Туго натянутый центральный транспарант басовито загудел на ветру, дружно всплеснули стяги. Готова колонна!
Глаза горят, все как один на месте маршируют, левой-левой, раз-раз, невероятное впечатление производит это монолитное, слаженное движение сотен рук и ног, дружное раскачивание тулов, и главное так это все тебя затягивает, что ты уже и толком не помнишь, зачем сюда пришел и что будет завтра, ты погружен в священнодействие высочайше ниспосланной нам Тяпницы, готовой выплеснуться на улицы городов единым стремительным потоком. Ты тонешь в нем с головой, ты растворяешься в нем без остатка.

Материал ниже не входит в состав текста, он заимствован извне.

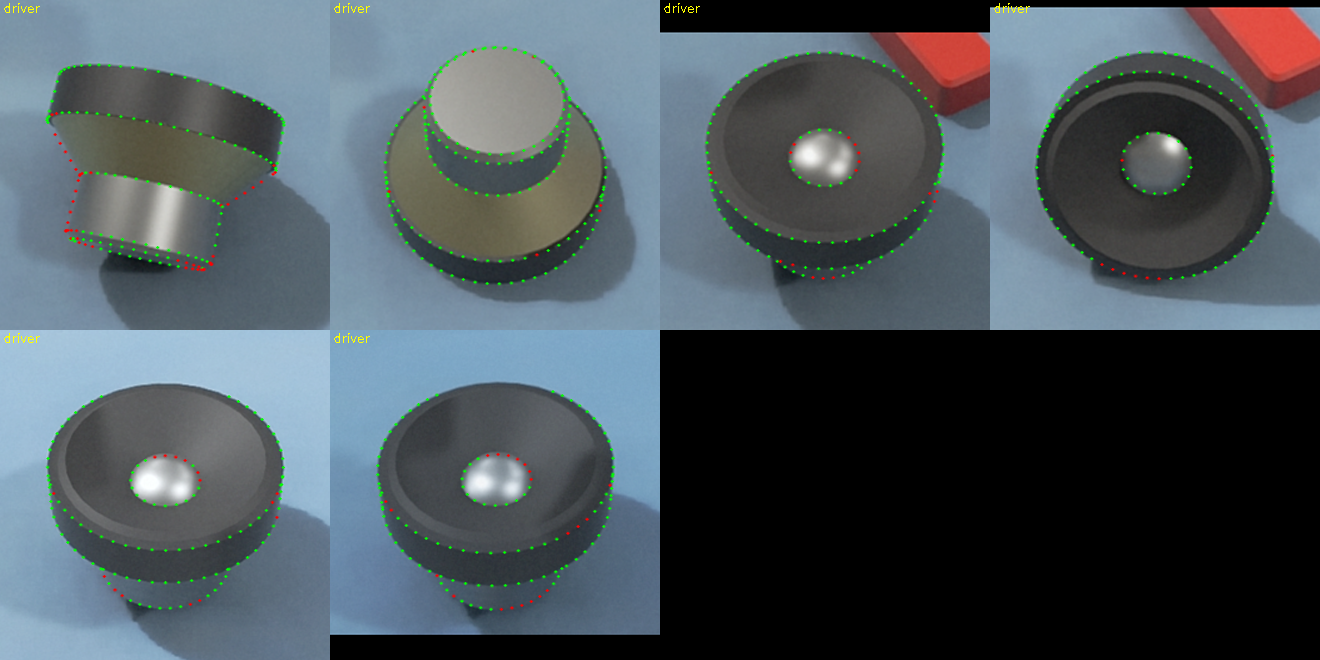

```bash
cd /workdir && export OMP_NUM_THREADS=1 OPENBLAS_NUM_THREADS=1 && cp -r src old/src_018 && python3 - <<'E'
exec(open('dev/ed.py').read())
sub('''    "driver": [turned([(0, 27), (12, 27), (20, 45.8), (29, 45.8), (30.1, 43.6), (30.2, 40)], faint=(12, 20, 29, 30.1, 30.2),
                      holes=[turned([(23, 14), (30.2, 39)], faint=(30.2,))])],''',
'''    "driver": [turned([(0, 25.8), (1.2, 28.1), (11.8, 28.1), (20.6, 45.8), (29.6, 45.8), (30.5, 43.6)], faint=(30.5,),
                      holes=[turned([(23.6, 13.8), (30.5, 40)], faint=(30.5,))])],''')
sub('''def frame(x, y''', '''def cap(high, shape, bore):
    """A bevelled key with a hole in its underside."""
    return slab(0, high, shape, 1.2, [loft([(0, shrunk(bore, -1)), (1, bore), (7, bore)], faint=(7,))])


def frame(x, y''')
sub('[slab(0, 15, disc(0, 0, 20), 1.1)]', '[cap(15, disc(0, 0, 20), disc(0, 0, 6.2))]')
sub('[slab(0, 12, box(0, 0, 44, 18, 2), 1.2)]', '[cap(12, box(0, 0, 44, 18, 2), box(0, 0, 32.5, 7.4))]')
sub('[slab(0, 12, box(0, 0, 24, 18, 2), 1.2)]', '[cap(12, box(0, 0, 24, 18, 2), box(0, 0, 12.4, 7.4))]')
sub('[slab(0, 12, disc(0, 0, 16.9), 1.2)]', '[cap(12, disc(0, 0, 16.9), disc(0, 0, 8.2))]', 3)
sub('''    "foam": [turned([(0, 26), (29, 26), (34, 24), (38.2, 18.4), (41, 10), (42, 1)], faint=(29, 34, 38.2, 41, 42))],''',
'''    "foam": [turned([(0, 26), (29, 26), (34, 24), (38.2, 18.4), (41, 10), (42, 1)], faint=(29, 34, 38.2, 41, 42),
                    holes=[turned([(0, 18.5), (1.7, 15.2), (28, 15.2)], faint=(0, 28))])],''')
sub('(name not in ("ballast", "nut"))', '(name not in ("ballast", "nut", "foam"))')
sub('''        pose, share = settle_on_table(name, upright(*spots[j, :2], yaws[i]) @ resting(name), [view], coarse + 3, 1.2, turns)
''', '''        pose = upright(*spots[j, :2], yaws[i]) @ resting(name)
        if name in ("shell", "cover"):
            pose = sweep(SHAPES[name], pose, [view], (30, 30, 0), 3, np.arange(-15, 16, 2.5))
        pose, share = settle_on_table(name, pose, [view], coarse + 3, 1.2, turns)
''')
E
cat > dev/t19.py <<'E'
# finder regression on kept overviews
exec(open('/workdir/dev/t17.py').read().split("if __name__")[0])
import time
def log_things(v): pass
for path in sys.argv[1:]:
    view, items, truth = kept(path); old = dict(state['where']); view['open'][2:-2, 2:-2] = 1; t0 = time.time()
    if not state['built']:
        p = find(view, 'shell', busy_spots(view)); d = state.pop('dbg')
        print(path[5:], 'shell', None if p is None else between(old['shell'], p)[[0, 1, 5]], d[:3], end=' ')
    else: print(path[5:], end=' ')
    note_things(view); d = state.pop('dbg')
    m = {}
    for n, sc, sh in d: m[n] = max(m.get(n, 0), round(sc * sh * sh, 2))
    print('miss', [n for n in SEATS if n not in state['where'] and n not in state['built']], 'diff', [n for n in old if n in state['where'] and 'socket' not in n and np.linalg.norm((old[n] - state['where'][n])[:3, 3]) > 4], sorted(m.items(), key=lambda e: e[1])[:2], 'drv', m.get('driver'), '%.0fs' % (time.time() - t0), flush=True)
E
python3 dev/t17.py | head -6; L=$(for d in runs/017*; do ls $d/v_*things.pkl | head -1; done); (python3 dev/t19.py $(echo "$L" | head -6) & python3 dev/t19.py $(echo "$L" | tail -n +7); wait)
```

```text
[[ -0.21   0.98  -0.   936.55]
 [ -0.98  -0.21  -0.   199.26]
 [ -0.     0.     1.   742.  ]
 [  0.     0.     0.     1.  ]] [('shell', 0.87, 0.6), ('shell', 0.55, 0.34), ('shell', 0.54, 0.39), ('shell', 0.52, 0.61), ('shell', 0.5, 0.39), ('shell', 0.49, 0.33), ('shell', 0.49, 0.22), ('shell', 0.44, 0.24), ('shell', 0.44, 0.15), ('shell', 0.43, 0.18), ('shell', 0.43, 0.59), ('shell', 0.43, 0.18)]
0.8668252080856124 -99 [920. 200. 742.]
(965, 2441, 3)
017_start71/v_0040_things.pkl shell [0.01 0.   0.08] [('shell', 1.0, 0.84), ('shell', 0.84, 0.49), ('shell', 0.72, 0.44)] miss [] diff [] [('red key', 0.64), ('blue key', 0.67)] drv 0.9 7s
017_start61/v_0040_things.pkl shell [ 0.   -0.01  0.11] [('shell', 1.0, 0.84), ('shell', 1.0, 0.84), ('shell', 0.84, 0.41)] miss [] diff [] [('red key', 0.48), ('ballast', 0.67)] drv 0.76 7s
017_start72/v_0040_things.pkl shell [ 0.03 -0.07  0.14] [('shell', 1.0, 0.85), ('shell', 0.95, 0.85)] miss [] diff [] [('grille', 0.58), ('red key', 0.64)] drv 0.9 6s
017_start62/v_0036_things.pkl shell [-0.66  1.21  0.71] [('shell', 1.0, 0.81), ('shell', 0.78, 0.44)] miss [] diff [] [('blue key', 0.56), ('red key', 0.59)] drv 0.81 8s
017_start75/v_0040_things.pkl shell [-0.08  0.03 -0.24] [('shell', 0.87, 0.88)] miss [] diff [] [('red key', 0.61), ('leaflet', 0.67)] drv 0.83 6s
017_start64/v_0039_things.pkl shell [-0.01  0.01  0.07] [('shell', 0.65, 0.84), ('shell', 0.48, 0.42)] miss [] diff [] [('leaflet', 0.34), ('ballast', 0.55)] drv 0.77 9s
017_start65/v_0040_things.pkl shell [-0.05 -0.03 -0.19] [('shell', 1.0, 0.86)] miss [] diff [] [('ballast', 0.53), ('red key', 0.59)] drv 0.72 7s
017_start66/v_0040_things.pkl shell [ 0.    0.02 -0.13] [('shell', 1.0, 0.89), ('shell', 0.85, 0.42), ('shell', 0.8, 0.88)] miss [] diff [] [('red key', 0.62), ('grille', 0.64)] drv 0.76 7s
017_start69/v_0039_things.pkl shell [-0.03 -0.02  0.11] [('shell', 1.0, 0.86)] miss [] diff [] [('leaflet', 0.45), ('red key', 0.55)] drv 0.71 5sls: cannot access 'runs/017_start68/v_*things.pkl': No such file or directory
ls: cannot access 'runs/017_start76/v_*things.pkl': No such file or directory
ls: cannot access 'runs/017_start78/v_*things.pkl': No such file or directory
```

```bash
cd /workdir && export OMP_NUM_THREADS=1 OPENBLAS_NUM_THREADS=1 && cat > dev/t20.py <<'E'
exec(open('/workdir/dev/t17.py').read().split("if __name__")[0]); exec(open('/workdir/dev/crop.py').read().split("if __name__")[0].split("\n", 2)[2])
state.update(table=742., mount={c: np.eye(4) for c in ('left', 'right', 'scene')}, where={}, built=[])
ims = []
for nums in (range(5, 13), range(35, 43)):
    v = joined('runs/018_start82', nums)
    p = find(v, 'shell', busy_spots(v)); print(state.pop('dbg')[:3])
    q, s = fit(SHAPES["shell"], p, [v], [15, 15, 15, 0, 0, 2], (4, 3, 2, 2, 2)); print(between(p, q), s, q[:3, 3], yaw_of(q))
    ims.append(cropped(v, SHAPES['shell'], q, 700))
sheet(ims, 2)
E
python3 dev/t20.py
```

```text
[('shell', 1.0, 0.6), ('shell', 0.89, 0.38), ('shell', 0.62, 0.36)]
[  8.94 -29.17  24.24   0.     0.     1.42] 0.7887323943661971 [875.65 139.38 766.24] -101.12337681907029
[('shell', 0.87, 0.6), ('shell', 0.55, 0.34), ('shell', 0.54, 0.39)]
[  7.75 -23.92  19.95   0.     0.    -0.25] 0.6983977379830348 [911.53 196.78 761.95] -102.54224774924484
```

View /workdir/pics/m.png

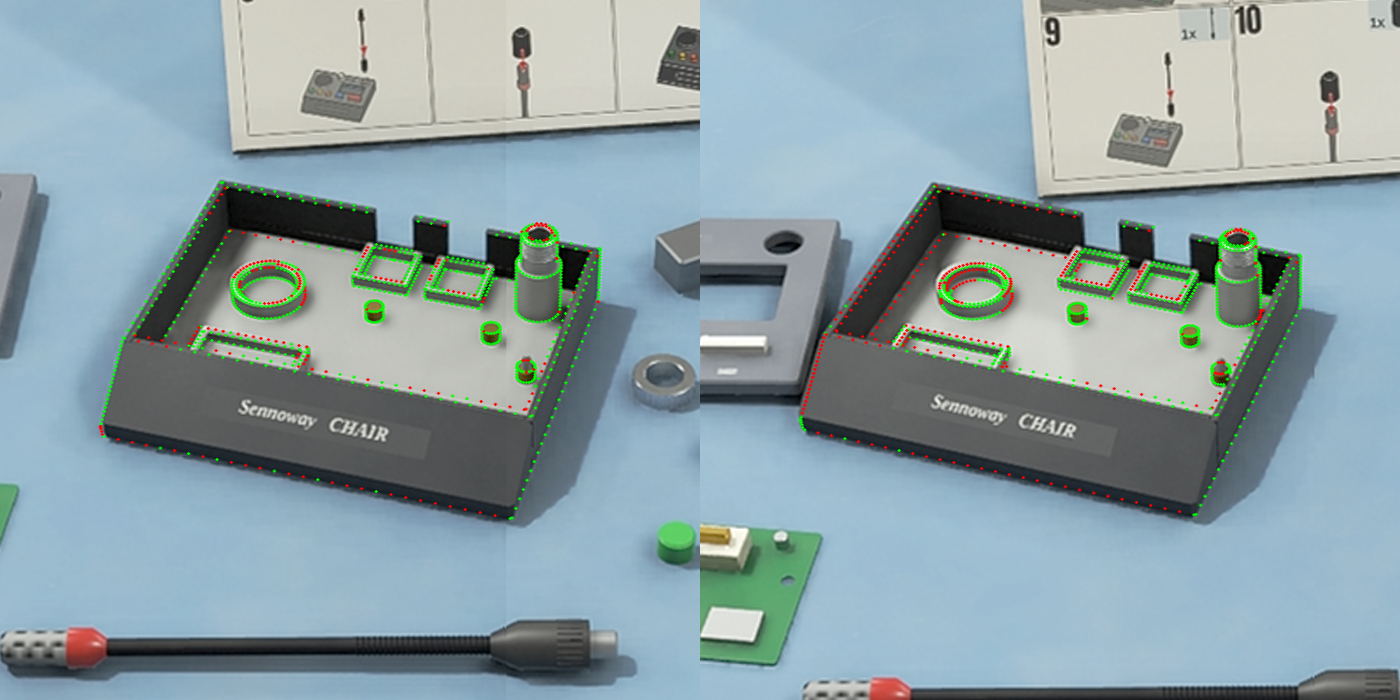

Настолько высоко напряжение, что в момент, когда раздается команда, воздух вокруг уже буквально искрит.
Колонна! Марш!
У-у, загудела в ответ колонна. Э-э, заголосили впередсмотрящие. М-м, наподдали толкачи инсталлясий. И разом пошли-пошли-пошли рядами трудящиеся демонстранты.
А тут уже и самое веселье!
Коллективы шагают, матюгальники надрываются, в углу фальшивит отставший от своих оркестр, напрочь затертый между двух колонн и потому никак не способный снова войти в единый ритм, с другого фланга поддают жару обтянутые в белое трико физкультурники — эти горловое пение изображают куда слаженнее остальных, сразу видно, ноябрятская выучка не пропала даром. Делай раз, делай два, делай три, тяпничня фигура замри!
Все вокруг аж ахнули, до чего красиво.
Но и наш коллектив тоже не подкачал — пусть брать приходится не уменьем, но числом, зато эффектно. Мы тута никогда не экономили на кумаче и ни разу не пропускали тренировку шагистики. Знайте же, чем больше реет флагов и трепещет знамен, тем визуально плотнее и увесистей смотрится колонна!
Главное нам на прошпект успешно выдвинуться и зашагать в свою очередь, по просторам уличным средь родных лабазов. Там и толкотня сама собой рассеется, и горла драть станет сподручнее. Тут же пока соседу в облезлый затылок дышишь, только и мыслей в голове — что о клацающих повсюду зубах. Так-то в творческом порыве али посредь трудового подвига нам не до того обыкновенно. Ну лязгнет разок чужая челюсть, ты товарища, значить, пни в ответ как следует, а сам в уголок отползай, пока не попустит. Тут же — колонна плотная, разгоряченная, так и без ушей остаться недолго. Уши-то не казенные, не напасесся. А впрочем, уже почти и протиснулись на оперативный простор, теперь если что — куда проще будет от коллеги отбиться. Вот он уже, прошпект-то!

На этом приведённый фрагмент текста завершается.